I think flashing the computer is removing the negative battery terminal for a few minutes and then re-connecting the same. This clears the computer.
Mike
tom3
06-05-2004, 09:48 PM
Also a common symptom of a failing fuel pump. Hard to get a fuel pressure check on these TBI engines, have to cut fuel line or buy special gauge connector. How old is the pump? If nearing 100K miles on it, could be the problem.
pilfit
06-06-2004, 01:12 AM
I'v checked the injectors they spray fine and it runs ok when in limp home mode thats why I have the MAP seneor unpluged. so it cant be the fuel pump i'v narowed it down to a problem in the fuel control system
thepolishmafia1337
06-06-2004, 01:23 AM
a couple things when you replace a sensor it is still possible that the new one is bad to. you can test them with a dvom but the refreash rate on the dvom is too slow to catch glitches. the best way is an ossilliscope. another thing, dont rule out the coolant temp sender. if it is reading -40 your going to have a fuel problem. also your new o2 sensor could be biased lean. any large exhaust leaks?
pilfit
06-06-2004, 05:38 AM
the temp sensors are the only thing I havent replaced and thats what i'm doing today. no exhaust leaks, new cat back last summer. any one know wich one I should try first the coolant temp sensor or the air temp?
mikedesc
06-06-2004, 08:45 AM
One last thought before I go and chase my injector wiring demons. Are you sure you are in closed loop vs open loop? I had to change out the thermostat and temp sensor before the computer would close the loop. Easy to to verify is with small plug in code checker during engine warm up. Other way is to see if you are is when you are driving. Does the car seem to surge slightly as you are moving? If so, it is open looped.
mikedesc
06-06-2004, 08:50 AM
I changed the coolant temp sensor. The engine temp indicator was running on the low side.
thepolishmafia1337
06-12-2004, 02:23 AM
what is the low side??? if im not mistaken blazers have a temp gauge goes like 100-160-210-250 instead of L and H. you already know that you are running in closed loop because you said if you unplug the map then it runs ok. when you do that it runs in open loop mode(substitutes known good values for fuel and timing curve) just curious how does it run at cruise, wide open throttle, and decel??
pilfit
06-13-2004, 01:16 AM
with the map unpluged is the only way it can be driven At cruise and decel it surges, at open trottle its just fine but less power then it should have
thepolishmafia1337
06-13-2004, 02:38 AM
just on a whim i think you should check the egr for fuctionality. blazers are real bad about getting carbon built up and making the egr stick open. an open egr can cause similar problems.
swgeno
11-15-2006, 01:59 PM
I am having similiar problems with a 87 s-10 with a 2.8. It "hiccups" when accelerating or climbing one of the many hills in seattle to get home.
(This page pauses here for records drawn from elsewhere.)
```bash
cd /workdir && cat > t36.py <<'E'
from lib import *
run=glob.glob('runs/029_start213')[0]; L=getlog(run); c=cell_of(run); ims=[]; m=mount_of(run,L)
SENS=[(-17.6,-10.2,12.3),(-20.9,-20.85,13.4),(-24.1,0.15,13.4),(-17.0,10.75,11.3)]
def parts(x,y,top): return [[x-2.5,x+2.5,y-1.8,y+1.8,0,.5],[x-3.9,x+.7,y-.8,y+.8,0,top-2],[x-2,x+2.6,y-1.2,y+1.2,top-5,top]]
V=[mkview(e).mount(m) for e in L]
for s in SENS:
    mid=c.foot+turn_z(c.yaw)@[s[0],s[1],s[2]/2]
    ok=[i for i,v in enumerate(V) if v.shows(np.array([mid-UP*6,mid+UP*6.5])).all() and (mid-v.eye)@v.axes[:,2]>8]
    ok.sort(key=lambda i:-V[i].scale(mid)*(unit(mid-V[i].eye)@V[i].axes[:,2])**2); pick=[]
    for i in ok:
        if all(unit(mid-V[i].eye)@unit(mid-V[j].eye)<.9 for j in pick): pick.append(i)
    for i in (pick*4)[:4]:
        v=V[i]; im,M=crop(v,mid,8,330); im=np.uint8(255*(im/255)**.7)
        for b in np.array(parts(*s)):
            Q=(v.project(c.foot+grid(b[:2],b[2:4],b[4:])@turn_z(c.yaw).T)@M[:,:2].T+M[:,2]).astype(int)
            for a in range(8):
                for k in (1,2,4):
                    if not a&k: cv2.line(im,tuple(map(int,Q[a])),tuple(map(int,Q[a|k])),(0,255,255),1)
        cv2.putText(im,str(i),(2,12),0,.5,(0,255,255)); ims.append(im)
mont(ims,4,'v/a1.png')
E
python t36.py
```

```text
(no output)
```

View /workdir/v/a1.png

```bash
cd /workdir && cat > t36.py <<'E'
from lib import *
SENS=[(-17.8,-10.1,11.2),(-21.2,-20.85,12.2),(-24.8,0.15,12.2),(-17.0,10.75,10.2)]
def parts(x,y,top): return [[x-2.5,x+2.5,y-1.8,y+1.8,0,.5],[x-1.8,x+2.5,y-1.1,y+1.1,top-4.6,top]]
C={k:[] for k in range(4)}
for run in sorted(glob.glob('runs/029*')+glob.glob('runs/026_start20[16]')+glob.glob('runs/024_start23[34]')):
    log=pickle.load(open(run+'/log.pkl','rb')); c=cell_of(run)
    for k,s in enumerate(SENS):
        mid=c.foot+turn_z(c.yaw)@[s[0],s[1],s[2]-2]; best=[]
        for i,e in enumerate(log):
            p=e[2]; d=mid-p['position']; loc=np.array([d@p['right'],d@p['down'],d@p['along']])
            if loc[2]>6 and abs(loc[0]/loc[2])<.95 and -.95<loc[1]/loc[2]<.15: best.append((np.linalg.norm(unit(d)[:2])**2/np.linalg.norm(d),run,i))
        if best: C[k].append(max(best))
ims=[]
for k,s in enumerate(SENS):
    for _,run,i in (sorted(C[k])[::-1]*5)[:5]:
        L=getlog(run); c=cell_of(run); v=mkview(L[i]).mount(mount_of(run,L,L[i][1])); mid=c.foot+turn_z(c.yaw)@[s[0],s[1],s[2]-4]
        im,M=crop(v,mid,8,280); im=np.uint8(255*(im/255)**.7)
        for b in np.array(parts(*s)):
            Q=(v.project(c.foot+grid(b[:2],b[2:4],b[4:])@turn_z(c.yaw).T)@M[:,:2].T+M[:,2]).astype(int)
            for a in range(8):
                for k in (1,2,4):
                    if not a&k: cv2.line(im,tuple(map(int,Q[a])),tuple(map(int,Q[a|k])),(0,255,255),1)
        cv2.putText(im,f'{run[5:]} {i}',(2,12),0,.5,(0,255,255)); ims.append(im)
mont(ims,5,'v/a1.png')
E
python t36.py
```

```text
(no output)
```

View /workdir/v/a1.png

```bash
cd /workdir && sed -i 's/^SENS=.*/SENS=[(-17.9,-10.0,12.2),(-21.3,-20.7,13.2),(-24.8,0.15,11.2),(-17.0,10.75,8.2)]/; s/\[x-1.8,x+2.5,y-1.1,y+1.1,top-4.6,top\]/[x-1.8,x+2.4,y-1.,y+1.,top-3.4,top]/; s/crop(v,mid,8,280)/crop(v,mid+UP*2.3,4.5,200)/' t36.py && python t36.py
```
I have replaced the o2, a tps with holes in the voltage. It gave me a lean exhaust code. Every once in a while it will pop back through the TBI. a full tank of fuel only goes about 175 miles. Im going to put a new fuel filter, cap and rotor this weekend. Anything else come to mind that I should look at??
Thanx
Thanx
maxwedge
11-15-2006, 02:55 PM
Way too old a thread here start a new one!